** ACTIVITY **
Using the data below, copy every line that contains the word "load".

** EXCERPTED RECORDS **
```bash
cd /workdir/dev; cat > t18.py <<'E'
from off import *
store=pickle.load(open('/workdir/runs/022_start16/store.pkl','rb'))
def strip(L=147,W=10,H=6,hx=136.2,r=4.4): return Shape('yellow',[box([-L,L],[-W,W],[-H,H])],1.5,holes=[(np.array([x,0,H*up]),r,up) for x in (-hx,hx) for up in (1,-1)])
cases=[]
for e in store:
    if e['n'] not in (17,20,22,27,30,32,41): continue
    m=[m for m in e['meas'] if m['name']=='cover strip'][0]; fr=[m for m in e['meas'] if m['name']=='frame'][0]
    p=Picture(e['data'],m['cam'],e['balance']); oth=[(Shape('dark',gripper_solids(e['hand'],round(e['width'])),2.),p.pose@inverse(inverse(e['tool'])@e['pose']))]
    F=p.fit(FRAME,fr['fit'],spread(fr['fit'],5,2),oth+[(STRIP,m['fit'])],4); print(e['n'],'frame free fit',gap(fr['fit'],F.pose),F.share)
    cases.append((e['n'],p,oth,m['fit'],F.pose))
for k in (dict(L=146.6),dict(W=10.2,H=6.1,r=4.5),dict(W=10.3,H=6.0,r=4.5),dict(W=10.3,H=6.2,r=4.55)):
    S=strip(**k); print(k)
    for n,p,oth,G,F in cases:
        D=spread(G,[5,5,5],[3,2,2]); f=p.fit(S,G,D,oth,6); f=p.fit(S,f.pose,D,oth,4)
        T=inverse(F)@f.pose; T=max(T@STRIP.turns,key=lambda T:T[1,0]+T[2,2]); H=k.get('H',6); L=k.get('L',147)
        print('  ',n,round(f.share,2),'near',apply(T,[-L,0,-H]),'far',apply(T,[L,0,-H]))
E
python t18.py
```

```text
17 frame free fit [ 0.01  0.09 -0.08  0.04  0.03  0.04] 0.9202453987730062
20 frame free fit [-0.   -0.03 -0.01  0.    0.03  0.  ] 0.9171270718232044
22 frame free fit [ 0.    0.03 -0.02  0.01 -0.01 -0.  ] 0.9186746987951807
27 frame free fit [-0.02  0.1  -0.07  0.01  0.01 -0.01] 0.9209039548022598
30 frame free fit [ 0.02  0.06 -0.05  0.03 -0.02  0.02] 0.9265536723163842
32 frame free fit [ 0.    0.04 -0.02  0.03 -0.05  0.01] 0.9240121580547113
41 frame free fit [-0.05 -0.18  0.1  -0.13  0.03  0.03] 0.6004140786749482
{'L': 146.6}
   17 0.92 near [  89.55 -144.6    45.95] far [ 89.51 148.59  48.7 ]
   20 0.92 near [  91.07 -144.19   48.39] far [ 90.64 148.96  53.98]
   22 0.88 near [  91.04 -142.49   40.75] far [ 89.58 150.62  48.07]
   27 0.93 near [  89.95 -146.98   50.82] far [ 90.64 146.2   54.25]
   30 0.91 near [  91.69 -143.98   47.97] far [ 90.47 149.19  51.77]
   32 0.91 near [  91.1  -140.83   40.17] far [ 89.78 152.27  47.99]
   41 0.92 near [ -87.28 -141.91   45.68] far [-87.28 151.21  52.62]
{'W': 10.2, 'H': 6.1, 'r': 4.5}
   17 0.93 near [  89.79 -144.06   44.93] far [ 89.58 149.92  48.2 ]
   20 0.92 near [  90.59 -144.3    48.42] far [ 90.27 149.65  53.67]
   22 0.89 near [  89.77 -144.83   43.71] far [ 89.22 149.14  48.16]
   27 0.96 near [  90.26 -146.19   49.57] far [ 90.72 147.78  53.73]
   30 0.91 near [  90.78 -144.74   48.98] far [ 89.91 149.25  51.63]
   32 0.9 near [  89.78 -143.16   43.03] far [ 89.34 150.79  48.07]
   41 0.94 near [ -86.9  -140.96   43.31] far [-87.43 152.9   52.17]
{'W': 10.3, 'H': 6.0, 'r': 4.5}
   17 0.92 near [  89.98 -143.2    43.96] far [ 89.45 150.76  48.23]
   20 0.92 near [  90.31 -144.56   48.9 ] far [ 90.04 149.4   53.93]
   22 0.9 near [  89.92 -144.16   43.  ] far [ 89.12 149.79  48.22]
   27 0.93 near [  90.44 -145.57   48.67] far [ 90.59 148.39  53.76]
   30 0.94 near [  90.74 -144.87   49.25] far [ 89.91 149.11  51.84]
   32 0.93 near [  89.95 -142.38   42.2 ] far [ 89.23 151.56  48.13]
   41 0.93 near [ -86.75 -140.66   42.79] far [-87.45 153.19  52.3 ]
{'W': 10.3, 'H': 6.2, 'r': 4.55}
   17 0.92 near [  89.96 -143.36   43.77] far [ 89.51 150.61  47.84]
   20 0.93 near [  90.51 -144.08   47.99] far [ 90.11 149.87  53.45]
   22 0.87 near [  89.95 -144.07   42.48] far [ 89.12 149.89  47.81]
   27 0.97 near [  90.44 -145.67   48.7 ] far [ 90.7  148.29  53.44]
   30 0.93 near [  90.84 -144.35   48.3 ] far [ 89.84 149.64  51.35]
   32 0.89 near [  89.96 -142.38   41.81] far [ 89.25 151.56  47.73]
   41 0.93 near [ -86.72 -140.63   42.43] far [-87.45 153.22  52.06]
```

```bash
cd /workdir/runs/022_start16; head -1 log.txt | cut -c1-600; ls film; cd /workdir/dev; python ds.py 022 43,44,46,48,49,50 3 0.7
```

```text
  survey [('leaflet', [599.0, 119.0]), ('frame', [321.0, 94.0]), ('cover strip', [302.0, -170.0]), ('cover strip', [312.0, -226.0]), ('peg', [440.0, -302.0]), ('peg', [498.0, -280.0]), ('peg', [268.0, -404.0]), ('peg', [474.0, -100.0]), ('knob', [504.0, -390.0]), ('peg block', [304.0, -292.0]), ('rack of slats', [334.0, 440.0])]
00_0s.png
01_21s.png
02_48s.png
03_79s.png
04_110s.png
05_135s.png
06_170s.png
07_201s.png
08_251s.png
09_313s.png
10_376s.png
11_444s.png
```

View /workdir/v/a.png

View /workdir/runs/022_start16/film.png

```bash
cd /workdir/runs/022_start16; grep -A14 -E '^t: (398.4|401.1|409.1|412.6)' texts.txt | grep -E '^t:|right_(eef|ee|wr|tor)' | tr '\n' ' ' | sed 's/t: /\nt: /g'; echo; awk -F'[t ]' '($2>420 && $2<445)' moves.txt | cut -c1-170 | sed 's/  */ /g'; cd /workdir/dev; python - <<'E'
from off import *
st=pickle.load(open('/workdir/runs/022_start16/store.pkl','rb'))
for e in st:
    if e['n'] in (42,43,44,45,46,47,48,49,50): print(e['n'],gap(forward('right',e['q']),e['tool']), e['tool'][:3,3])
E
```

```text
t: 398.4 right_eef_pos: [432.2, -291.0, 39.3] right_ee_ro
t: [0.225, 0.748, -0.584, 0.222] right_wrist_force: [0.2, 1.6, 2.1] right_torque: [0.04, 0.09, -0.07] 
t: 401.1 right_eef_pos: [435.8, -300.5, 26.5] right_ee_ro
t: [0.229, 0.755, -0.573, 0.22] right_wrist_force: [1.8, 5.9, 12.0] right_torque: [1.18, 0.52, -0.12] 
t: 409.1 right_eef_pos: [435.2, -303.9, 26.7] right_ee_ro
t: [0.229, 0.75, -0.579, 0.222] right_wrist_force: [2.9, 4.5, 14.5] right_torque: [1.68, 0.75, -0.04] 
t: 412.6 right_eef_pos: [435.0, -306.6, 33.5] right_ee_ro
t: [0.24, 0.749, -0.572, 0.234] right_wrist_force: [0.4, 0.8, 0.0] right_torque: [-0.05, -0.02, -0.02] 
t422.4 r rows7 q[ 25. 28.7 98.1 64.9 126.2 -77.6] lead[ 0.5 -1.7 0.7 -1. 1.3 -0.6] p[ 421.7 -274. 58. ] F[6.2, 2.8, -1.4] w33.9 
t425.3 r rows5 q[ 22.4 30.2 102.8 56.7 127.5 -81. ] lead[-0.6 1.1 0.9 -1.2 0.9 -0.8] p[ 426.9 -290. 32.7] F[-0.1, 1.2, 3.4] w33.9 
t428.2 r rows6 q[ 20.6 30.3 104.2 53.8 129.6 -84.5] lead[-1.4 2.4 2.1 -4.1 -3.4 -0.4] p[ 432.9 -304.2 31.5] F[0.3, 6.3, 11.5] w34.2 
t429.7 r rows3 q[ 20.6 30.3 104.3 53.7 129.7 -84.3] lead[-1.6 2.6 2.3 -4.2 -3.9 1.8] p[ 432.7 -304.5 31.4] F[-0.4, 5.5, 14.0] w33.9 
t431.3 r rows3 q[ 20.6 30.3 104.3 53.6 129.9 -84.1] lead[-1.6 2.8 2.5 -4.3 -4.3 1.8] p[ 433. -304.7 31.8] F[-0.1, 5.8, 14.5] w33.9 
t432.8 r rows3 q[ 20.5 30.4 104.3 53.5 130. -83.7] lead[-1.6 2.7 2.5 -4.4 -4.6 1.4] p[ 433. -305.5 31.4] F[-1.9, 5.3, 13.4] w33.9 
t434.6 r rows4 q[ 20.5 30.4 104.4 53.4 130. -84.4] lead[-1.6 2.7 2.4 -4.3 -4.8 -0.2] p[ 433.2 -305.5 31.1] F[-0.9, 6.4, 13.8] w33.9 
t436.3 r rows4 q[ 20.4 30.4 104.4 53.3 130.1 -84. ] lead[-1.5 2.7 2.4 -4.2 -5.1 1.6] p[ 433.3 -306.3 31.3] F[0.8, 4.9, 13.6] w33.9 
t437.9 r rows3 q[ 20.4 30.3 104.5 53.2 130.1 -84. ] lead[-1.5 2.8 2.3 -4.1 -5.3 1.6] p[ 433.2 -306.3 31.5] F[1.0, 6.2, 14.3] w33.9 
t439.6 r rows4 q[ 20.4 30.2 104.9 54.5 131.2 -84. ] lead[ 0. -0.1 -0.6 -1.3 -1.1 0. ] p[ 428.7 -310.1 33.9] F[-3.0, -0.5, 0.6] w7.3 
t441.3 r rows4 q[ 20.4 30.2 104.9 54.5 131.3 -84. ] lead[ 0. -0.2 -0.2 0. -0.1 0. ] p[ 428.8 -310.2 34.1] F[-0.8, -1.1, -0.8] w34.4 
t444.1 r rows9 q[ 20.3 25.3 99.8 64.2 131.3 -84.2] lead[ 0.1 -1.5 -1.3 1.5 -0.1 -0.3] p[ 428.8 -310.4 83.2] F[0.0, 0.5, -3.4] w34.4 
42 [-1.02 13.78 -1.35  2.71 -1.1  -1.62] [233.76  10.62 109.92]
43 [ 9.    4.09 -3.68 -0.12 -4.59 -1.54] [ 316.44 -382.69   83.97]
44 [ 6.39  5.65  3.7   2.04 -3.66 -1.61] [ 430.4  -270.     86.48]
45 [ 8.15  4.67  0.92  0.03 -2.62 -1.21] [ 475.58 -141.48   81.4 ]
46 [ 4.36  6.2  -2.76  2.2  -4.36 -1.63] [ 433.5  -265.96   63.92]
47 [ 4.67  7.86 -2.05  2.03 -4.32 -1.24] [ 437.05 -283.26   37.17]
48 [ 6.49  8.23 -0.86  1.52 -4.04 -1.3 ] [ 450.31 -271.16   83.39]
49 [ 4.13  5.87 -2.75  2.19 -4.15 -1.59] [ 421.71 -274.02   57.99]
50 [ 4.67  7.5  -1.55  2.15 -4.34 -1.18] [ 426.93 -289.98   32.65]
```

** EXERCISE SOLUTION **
store=pickle.load(open('/workdir/runs/022_start16/store.pkl','rb'))
st=pickle.load(open('/workdir/runs/022_start16/store.pkl','rb'))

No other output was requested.